Libya'dan İtalya'ya gitmeye çalışan 700 göçmeni taşıyan teknenin ‘Sicilya Kanalı' bölgesindeki Lampedusa Adası açıklarında batmasıyla yüzlerce kişinin hayatını kaybettiği tahmin ediliyor. Facianın ardından Avrupa Birliği'nden Akdeniz'deki tekne facialarıyla ilgili eyleme geçilmesi çağrısı geldi. Yapılan açıklamada, "Yeni can kayıplarını önleyecek acil eylemlerin yanında, tüm yönleriyle göçü daha iyi yönetecek kapsamlı yaklaşıma ihtiyaç duyuyoruz" ifadeleri kullanıldı.
Mülteci krizini görüşmek üzere bugün Lüksemburg'da bir araya gelecek Avrupa Birliği dışişleri bakanlarının gündemine göç konusu da dahil edildi. Toplantıda, insan kaçakçılığının ana rotalarından biri olan Libya'yla ilgili bazı öneriler sunulacağı belirtildi.
Peki, bu tür kazaların yaşanmasının altında yatan asıl sebepler nedir? Yeni can kayıplarının önüne geçilmesi için Avrupa'nın nasıl bir eylem planına ihtiyacı var? Yeni bir göçmen stratejisi mi belirlemeli? AB dışişleri bakanlarının toplantısından önemli kararlar çıkar mı?

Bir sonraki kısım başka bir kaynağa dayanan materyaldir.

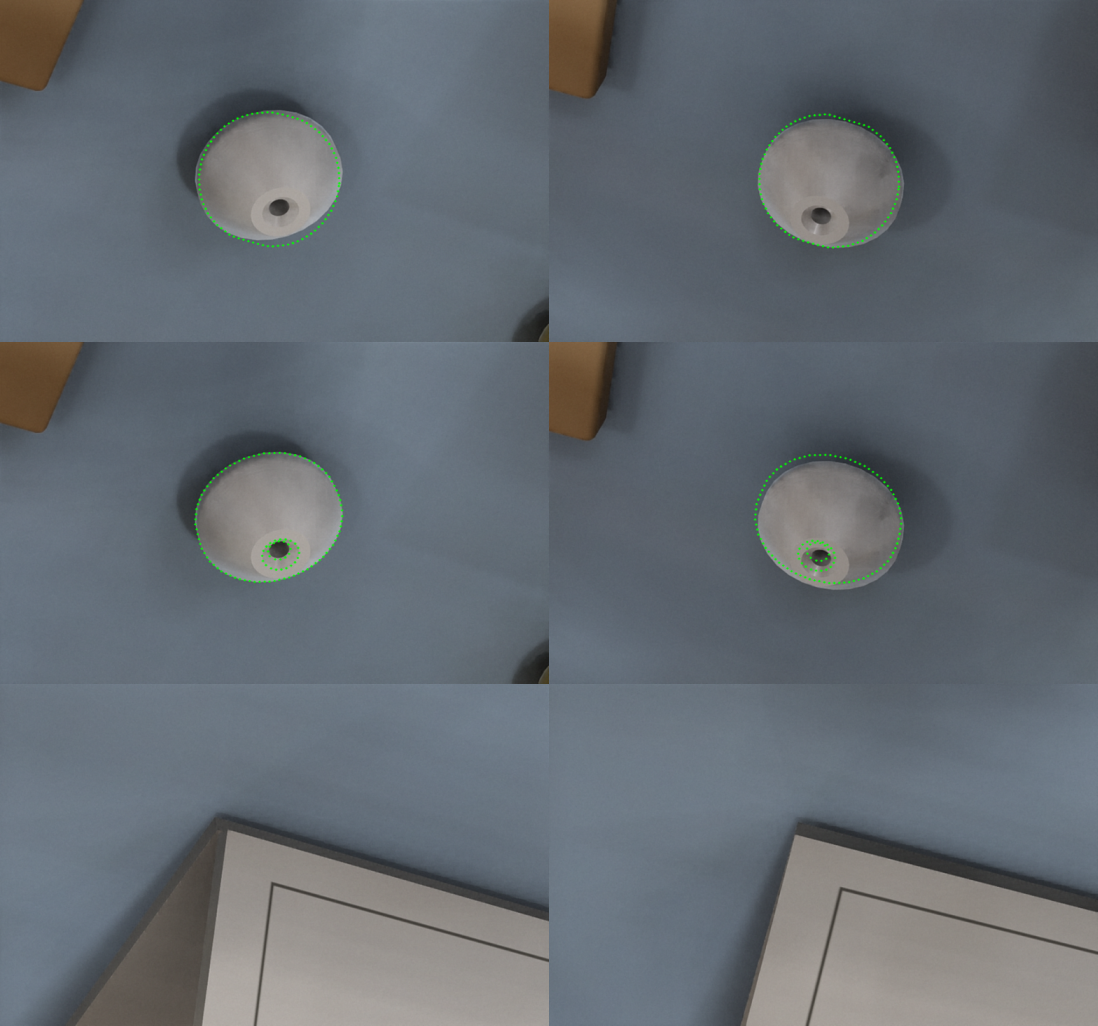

Uluslararası AF Örgütü Türkiye Şubesi Mülteci Hakları Koordinatörü Volkan Görendağ, konuyu Sputnik'e değerlendirdi.
‘UMUDUNU KAYBEDEN İNSANLAR, ÖLÜM PAHASINA YOLA ÇIKIYOR'
Öncelikle insanların bu tehlikeli yolculuğa çıkış nedenlerinin incelenmesi gerektiğini söyleyen Görendağ şöyle konuştu:
"Ortadoğu'da bu istikrarsızlık ve çatışma ortamı ne yazık ki bir çok insanın ülkesini terk etmesine neden oluyor. Bu sorun çok daha büyüyerek devam ediyor. Beşinci yılına giren bu iç çatışma ortamlarının çözüme kavuşturulma umudunun ortadan kalkması insanları ölüm pahasına da olsa, daha güvenli bir bölgeye doğru yola çıkmaya zorluyor. Başta Avrupa Birliği ülkeleri olmak üzere devletler, bu konu hakkında üzerlerine düşen görevi yerine getirmiyorlar. Özellikle insani yardım müdahale ekiplerinin imkânlarının gittikçe kısıtlanması, bütçelerinin kısılması, çok daha trajik sonuçlara neden oluyor. 2015'in başından bugüne kadar yüzlerce insan Avrupa'ya ulaşmaya çalışırken Akdeniz'de hayatını kaybetti. Biz, Uluslararası Af Örgütü olarak özellikle AB'ye çağrı yaptık ve kampanya başlattık."
‘AVRUPA DEVLETLERİ SORUMLULUK ALMALI'
Akdeniz'i zorlu koşullarda gemilerle geçmeye çalışan yüzlerce mültecinin denizin ortasında verdiği yaşam mücadelesine dikkat çeken Görendağ, AB'nin sınır politikalarını eleştirdi:
"Bu gemilerin arama kurtarma çalışmalarına gerekli desteklerin sağlanması için Avrupa devletlerinin sorumluluk üstlenmelerini talep ediyoruz. Çatışma alanlarından ve zulümden kaçan göçmenlerin uluslararası korumaya erişimlerinin sağlanması için güvenli yollar yaratılmalı. Avrupa Birliği sınırlarını katı kurallarla kapatıyor. Korunmaya ihtiyacı olan insanların, Avrupa topraklarına erişimlerini engelliyorlar. Böylece insanlar da daha riskli yollara başvurmak zorunda kalıyorlar. Bu kazalar önlenemeyecek kazalar değil. Fakat teknik yetersizlikler ve bütçe yetersizlikleri bahane olarak sunuluyor. AB'nin sınır güvenliğine harcadığı enerjiyi, insani yardım için kullanmasını istiyoruz. Uluslararası hukuka göre Avrupa ülkelerinin korumaya ihtiyacı olan kişilere kapılarını açması gerekiyor. Aslında çağrımız sırf AB'ye değil. Bu sorun, Körfez Ülkeleri, Çin, ABD gibi ülkeler için de biraz daha ilgiyi hak eden bir sorun olmalı."